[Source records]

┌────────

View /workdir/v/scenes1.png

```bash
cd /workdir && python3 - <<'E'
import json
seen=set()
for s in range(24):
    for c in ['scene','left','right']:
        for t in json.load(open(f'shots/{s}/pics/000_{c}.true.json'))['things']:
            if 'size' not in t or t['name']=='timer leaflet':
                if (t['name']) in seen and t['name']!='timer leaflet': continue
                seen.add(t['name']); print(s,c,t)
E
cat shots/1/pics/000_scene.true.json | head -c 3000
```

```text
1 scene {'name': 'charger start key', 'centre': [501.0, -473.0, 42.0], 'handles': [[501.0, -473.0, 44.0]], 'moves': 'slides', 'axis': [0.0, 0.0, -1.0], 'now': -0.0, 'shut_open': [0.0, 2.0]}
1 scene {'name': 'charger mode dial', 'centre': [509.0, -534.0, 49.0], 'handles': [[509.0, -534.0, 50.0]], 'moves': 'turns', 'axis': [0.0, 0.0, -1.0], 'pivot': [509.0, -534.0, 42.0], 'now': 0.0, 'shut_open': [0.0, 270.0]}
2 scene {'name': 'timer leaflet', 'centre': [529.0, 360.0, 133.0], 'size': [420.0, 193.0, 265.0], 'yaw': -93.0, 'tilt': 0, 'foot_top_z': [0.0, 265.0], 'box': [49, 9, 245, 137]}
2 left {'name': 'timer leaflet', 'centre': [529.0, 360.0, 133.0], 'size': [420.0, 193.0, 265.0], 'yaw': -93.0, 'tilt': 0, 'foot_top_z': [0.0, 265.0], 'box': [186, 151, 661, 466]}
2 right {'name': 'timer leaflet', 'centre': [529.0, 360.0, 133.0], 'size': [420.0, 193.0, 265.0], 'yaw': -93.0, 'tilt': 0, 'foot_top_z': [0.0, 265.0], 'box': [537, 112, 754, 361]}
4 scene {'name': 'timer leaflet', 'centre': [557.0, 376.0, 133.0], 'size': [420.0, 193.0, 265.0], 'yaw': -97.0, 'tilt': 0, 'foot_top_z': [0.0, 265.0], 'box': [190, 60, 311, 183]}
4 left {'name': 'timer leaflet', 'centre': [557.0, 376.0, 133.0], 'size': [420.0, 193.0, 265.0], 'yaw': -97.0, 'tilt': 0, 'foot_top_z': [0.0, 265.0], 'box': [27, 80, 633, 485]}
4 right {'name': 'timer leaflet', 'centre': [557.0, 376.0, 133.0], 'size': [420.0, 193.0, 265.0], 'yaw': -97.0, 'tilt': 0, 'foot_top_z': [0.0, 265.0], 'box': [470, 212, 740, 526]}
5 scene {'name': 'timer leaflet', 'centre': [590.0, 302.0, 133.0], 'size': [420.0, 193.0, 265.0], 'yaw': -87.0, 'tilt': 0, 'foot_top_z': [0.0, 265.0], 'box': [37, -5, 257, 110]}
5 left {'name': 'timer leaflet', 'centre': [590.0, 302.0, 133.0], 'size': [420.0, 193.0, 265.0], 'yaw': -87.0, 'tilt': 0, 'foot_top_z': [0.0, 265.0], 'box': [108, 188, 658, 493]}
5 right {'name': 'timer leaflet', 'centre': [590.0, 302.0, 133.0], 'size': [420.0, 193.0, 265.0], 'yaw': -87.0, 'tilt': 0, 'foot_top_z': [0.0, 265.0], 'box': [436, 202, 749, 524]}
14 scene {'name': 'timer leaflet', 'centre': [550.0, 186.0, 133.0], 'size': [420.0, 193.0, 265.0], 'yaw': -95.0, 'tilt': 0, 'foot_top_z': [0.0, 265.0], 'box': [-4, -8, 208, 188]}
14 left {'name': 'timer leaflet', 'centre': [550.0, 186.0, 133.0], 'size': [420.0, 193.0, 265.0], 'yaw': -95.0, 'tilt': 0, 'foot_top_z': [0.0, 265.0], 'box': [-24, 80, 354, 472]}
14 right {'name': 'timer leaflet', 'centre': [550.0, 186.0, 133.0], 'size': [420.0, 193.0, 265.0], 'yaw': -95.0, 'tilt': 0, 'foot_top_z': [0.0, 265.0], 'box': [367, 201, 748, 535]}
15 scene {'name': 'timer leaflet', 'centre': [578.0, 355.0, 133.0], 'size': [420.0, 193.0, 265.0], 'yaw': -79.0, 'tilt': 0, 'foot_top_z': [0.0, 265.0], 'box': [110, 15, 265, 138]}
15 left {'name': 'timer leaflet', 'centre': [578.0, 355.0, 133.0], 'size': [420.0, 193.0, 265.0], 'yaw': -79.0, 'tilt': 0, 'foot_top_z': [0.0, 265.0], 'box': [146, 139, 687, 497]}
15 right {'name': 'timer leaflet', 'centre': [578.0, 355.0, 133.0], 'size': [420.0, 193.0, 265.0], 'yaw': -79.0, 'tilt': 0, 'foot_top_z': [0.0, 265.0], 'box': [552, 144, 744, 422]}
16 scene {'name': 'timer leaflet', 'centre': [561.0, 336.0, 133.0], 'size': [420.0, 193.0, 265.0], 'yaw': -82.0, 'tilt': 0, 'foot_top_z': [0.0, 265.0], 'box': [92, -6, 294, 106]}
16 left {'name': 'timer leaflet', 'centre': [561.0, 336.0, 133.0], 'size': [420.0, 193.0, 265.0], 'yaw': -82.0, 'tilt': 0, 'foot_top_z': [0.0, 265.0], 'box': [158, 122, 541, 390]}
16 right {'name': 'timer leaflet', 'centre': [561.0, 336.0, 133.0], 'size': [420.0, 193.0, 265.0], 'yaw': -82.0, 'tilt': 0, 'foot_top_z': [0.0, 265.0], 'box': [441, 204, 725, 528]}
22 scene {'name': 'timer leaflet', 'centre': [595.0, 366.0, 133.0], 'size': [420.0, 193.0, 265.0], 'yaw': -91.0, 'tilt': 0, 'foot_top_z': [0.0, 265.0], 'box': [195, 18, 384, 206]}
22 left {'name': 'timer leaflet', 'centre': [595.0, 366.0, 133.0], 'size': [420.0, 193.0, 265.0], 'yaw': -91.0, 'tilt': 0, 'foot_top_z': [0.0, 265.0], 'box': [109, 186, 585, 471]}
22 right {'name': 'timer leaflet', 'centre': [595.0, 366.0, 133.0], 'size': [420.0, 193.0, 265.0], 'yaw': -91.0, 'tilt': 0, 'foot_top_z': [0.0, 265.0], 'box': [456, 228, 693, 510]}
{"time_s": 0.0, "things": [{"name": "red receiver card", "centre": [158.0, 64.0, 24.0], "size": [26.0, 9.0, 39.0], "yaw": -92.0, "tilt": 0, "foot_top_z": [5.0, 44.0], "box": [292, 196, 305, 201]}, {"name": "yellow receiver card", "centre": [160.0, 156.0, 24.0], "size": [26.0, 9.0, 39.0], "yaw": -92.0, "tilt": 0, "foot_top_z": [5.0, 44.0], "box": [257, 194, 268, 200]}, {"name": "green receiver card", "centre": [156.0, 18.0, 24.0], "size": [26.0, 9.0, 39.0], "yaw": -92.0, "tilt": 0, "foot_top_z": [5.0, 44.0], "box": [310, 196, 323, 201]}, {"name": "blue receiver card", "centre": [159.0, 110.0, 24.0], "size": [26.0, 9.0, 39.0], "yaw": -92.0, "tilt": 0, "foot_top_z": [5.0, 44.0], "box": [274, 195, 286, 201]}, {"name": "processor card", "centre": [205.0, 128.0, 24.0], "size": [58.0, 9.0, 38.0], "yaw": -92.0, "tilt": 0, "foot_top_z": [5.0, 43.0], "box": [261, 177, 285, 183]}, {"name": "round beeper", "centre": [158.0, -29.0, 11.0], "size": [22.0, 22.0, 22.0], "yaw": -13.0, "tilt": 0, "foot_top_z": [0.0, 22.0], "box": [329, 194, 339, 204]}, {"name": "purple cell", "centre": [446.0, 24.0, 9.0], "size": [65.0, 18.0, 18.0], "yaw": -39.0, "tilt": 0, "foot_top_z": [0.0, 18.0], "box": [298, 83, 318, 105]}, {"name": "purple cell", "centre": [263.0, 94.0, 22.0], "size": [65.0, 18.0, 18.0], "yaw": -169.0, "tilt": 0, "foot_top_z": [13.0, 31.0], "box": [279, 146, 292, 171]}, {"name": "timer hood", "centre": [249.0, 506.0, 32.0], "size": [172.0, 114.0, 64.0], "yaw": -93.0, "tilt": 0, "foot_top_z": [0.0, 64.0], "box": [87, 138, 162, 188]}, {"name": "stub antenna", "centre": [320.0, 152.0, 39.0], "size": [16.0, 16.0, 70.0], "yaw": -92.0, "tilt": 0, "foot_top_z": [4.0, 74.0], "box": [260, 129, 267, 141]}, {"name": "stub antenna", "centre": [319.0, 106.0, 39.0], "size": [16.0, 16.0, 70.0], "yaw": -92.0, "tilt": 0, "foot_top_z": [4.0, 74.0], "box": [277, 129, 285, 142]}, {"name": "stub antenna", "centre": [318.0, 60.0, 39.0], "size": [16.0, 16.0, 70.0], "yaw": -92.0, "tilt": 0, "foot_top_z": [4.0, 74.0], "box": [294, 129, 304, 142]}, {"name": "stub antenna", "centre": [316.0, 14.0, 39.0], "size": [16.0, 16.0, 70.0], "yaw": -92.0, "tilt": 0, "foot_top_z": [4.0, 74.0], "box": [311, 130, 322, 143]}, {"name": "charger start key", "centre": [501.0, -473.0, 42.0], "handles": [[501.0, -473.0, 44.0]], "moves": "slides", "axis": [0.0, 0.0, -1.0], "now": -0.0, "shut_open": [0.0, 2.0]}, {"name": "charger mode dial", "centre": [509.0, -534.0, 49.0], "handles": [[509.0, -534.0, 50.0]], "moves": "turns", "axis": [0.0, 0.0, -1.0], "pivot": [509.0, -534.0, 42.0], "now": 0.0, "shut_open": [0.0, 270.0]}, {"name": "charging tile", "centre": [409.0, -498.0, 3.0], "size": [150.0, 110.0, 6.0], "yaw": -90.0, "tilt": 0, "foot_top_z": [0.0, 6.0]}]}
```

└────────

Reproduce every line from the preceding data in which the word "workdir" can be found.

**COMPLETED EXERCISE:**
View /workdir/v/scenes1.png
cd /workdir && python3 - <<'E'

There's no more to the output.